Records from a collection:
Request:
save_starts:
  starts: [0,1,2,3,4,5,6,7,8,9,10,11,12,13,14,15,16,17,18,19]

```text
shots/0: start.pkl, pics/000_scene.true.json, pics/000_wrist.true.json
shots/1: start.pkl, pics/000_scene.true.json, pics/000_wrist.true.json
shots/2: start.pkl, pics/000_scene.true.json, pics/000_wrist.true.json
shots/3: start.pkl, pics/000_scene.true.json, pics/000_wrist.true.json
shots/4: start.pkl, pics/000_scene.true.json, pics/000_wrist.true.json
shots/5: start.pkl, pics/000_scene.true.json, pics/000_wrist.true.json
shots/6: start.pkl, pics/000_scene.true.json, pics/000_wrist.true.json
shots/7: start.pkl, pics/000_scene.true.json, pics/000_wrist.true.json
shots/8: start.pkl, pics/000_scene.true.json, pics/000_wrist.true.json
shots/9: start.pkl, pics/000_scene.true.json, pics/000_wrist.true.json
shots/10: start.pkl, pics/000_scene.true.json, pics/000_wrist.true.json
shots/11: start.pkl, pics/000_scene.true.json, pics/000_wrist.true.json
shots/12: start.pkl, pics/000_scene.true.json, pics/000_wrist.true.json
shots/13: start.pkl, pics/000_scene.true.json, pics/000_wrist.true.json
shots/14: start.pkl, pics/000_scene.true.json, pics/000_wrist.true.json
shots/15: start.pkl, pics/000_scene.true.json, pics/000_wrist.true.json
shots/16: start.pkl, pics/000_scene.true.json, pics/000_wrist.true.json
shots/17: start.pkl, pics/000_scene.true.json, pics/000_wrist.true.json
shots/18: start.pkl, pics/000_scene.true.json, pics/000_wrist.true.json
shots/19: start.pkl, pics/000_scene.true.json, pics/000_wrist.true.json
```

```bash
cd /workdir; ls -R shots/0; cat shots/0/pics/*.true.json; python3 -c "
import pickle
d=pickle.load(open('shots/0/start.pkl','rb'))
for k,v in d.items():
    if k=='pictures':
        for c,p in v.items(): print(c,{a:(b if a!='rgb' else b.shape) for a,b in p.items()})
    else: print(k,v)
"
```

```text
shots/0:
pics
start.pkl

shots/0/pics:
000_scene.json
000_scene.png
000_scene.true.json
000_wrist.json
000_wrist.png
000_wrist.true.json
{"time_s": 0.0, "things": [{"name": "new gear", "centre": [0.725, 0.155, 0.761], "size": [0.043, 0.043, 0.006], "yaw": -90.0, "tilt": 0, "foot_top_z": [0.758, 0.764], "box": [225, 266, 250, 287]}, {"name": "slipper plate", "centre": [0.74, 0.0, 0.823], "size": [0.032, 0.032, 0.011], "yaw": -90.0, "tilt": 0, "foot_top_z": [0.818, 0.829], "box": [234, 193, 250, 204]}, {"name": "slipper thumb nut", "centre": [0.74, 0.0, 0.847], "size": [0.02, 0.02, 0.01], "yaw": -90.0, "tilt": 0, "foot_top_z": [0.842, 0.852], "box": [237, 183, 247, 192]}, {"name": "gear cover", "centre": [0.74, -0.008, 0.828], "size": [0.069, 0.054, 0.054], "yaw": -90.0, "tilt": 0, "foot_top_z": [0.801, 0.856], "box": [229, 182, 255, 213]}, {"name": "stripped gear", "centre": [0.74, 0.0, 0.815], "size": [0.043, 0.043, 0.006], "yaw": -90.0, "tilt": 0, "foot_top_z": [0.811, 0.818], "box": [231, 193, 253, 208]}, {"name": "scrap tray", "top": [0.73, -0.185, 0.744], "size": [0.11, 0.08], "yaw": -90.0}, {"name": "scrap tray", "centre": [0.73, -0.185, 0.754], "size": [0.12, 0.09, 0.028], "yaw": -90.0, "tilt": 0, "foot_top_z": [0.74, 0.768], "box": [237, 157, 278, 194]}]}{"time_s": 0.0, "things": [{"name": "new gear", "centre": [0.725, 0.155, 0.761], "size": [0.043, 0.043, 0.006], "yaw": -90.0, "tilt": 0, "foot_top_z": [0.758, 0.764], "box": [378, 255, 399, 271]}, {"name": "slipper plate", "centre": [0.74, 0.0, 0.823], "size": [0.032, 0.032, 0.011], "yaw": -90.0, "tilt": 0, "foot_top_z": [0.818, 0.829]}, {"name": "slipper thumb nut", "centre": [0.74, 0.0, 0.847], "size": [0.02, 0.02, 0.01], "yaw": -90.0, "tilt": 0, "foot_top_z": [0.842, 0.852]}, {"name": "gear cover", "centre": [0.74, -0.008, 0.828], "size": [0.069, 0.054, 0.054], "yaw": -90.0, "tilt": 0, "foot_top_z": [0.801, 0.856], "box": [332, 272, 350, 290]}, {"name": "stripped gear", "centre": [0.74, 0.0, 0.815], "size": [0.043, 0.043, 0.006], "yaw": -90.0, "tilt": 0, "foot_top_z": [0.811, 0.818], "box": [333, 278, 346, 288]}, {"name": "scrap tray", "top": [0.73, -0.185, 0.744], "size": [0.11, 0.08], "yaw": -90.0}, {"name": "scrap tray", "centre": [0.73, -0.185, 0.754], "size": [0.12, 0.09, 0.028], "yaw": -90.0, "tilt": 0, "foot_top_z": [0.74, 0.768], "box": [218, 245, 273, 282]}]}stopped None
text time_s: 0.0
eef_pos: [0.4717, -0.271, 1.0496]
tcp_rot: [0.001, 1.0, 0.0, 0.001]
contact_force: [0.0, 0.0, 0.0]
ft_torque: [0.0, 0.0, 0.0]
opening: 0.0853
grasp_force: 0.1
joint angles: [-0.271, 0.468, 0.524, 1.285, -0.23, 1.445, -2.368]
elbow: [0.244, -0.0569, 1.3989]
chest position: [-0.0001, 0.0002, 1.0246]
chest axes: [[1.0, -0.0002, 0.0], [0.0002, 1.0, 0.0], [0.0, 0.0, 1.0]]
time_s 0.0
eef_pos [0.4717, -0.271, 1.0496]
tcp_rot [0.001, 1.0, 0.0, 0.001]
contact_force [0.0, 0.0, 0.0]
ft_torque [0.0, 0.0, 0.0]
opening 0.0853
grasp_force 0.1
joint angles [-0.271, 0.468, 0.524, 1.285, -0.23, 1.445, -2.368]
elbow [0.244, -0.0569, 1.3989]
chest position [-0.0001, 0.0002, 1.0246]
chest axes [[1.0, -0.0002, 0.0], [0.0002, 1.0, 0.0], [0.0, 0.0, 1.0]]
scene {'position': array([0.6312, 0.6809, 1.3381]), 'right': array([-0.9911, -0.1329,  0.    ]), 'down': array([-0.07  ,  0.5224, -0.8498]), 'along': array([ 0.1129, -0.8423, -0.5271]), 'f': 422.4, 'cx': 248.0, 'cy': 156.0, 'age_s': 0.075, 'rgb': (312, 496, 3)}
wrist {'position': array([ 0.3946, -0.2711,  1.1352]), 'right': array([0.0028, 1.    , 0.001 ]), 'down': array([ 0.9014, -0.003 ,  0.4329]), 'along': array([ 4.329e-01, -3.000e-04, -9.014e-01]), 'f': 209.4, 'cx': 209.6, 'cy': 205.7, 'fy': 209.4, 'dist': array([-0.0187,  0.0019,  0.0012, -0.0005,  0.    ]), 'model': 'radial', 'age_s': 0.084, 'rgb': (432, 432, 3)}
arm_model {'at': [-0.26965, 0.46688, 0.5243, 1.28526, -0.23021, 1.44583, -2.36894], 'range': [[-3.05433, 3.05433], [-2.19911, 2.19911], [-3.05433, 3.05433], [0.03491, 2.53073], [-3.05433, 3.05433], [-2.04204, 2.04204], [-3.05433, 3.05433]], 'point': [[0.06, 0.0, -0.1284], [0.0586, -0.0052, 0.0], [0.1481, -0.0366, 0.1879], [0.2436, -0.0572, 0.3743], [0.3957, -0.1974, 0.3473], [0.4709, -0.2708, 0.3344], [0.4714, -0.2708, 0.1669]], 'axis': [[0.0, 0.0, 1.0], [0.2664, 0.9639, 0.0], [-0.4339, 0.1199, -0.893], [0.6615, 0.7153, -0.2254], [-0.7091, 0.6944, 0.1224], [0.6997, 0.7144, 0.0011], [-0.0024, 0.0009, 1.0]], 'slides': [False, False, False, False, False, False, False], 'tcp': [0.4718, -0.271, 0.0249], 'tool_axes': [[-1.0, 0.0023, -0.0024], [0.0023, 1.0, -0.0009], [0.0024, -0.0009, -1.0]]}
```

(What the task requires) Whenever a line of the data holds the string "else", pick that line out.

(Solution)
        for c,p in v.items(): print(c,{a:(b if a!='rgb' else b.shape) for a,b in p.items()})
    else: print(k,v)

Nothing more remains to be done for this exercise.